Die zweite Änderung ist die Zugabe einer Carotin-Lösung in der Hinterkammer der Synthesezelle, die bequem 365 nm Licht absorbiert. Dies ist eine wichtige Änderung der Photolithographie-Einrichtung, da es verhindert, dass UV-Licht wieder auf das Array-Substrat reflektiert wird. Tatsächlich tritt nach dem Durchlaufen des interstitiellen Mediums zwischen den Substraten einfallendes UV-Licht durch den gebohrten Schlitten aus und erreicht den Quarzblock der Zelle. Die Fresnel-Gleichungen sagen voraus, dass 4 % des senkrecht einfallenden UV-Lichts von jeder der drei nachgeschalteten Luft-Glas-Schnittstellen (Ausgangsseite des 2. Substrats und beidseitig des Quarzblocks) und zurück auf das Synthesesubstrat reflektieren werden. zu unbeabsichtigter Exposition von photogeschützten Oligonukleotiden führen. Beugung und Streuung tragen auch zum "Off-Target"-Photodeprotection und damit zur Nukleotideinfügung bei, was sich direkt auf die Fehlerrate der Synthese auswirkt, aber diese Beiträge sind viel kleiner als Reflexionen und können hauptsächlich durch Reflexionen angegangen werden. Verringerung der Synthesedichte (Lücken zwischen den Merkmalen). Wir haben festgestellt, dass der Gehalt an Carotin-Lösung in der unteren Kammer der Zelle nur in den ersten Minuten der Arraysynthese leicht abnimmt und daher überwacht und nachjustiert werden muss.
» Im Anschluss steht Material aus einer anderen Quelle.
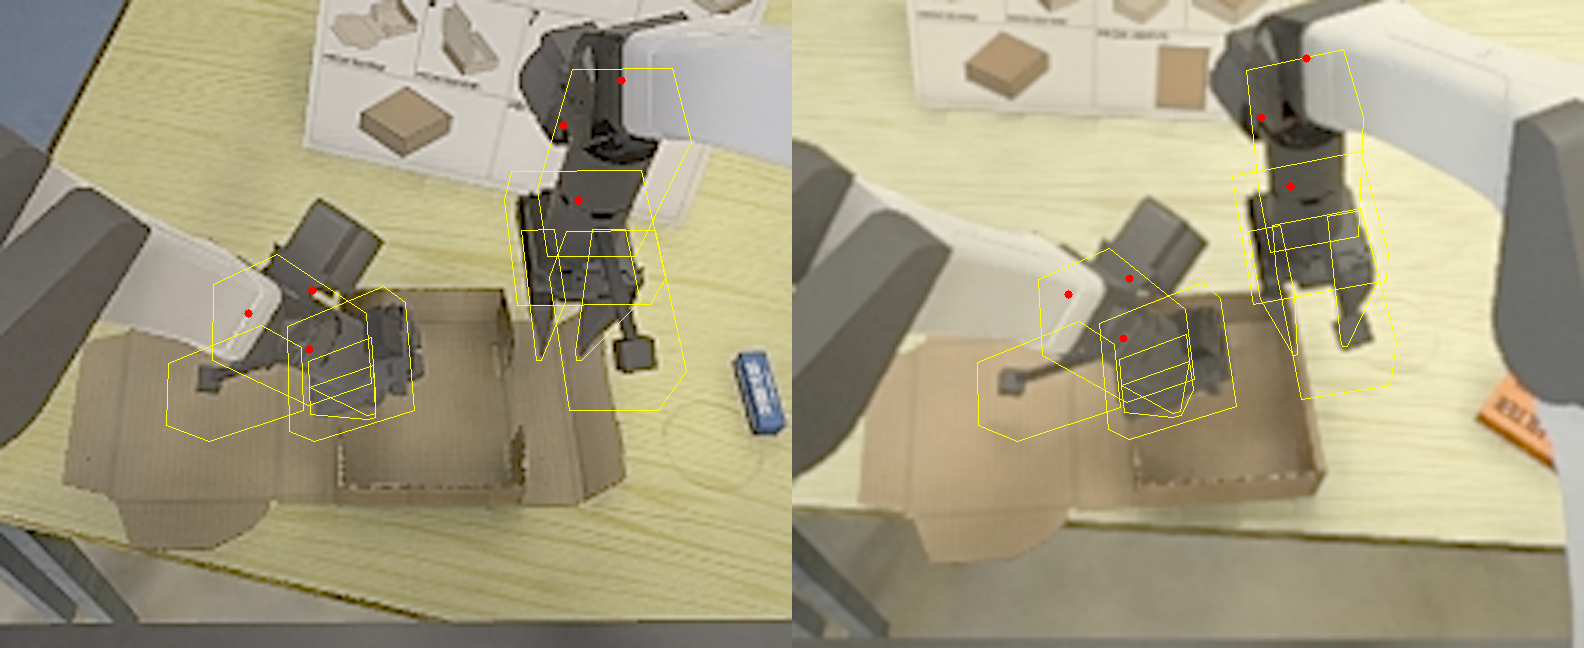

Schließlich ist die dritte Änderung die Deprotection-Lösung, die EtOH durch Toluen ersetzt, das die geklammerte DNA-Bibliothek an die Oberfläche gebunden hält, vermutlich durch elektrostatische Wechselwirkungen. Wenn Sie nach dem ACN-Waschen eine kleine Menge Wasser auf den Synthesebereich auftragen, können Sie die Bibliothek bequem sammeln. Der Prozess ist jedoch nur erfolgreich, wenn der Wassergehalt in EDA und Toluen minimal ist, wodurch die Nukleinsäure im Deprotection-Cocktail völlig unlöslich wird. Alternativ können DNA-Bibliotheken mit Ammoniak 9,10,14,35vom Chip abgeklaut und dann durch Erhitzen der DNA-haltigen wässrigen Ammoniaklösung über Nacht weiter auf 55 °C erhitzt werden. Die Wiederherstellung von DNA-Bibliotheken mit Ammoniak ist jedoch nicht mit RNA kompatibel. RNA-Oligonukleotide auf einem basissturierbaren Substrat können von der Oberfläche mit dem oben beschriebenen EDA/Toluol-Verfahren eluiert werden, jedoch nur in der vorletzten Phase nach der zweistufigen Deprotection-Strategie Et3N und Hydrazin28.
Alternative Strategien zur Rückgewinnung von Oligonukleotidbecken aus Mikroarrays ohne die Notwendigkeit einer spezifischen Grundbehandlung existieren, sind grundsätzlich mit der Photolithographie kompatibel und setzen auf den Einsatz von Enzymen. Zum Beispiel kann ein einzelnes Deoxyuracil-Nukleotid das Ziel der Uracil-DNA-Glykosomalase (UDG) sein und aus dem Rest der DNA-Sequenz entfernt werden, oder eine einzelne RNA-Einheit kann durch RNase H Typ 2-Enzyme erkannt werden und die Phosphodiesterbindung 5' an die RNA , die 5' DNA Teil23.
Wir haben jetzt eine leistungsfähige, zuverlässige und hochdichte Methode für die Synthese von DNA, RNA und hybriden DNA/RNA-Mikroarrays. Diese können nicht nur als Plattformen für Hybridisierung oder Bindungstests36dienen, sondern stellen auch eine schnelle und kostengünstige Möglichkeit dar, komplexe Nukleinsäurebibliotheken herzustellen. Für die DNA-basierte digitale Datenspeicherung kann die Mikroarray-Photolithographie zu einer potenziellen Lösung für den "Schreib"-Engpass (d. h. zur Kodierung von Informationen durch Synthese) werden. Der Erfolg bei der digitalen Codierung auf DNA und in der de novo Genassembly hängt von der Sequenztreue ab, die sich auf Syntheseebene in der Fehlerrate niederschlägt. Synthetische und optische Fehler in unseren aktuellen Array-Fertigungsprotokollen werden an anderer Stelle diskutiert und berichtet. Parallel dazu werden derzeit Anstrengungen unternommen, um den Fertigungsumfang und den Durchsatz weiter zu erhöhen.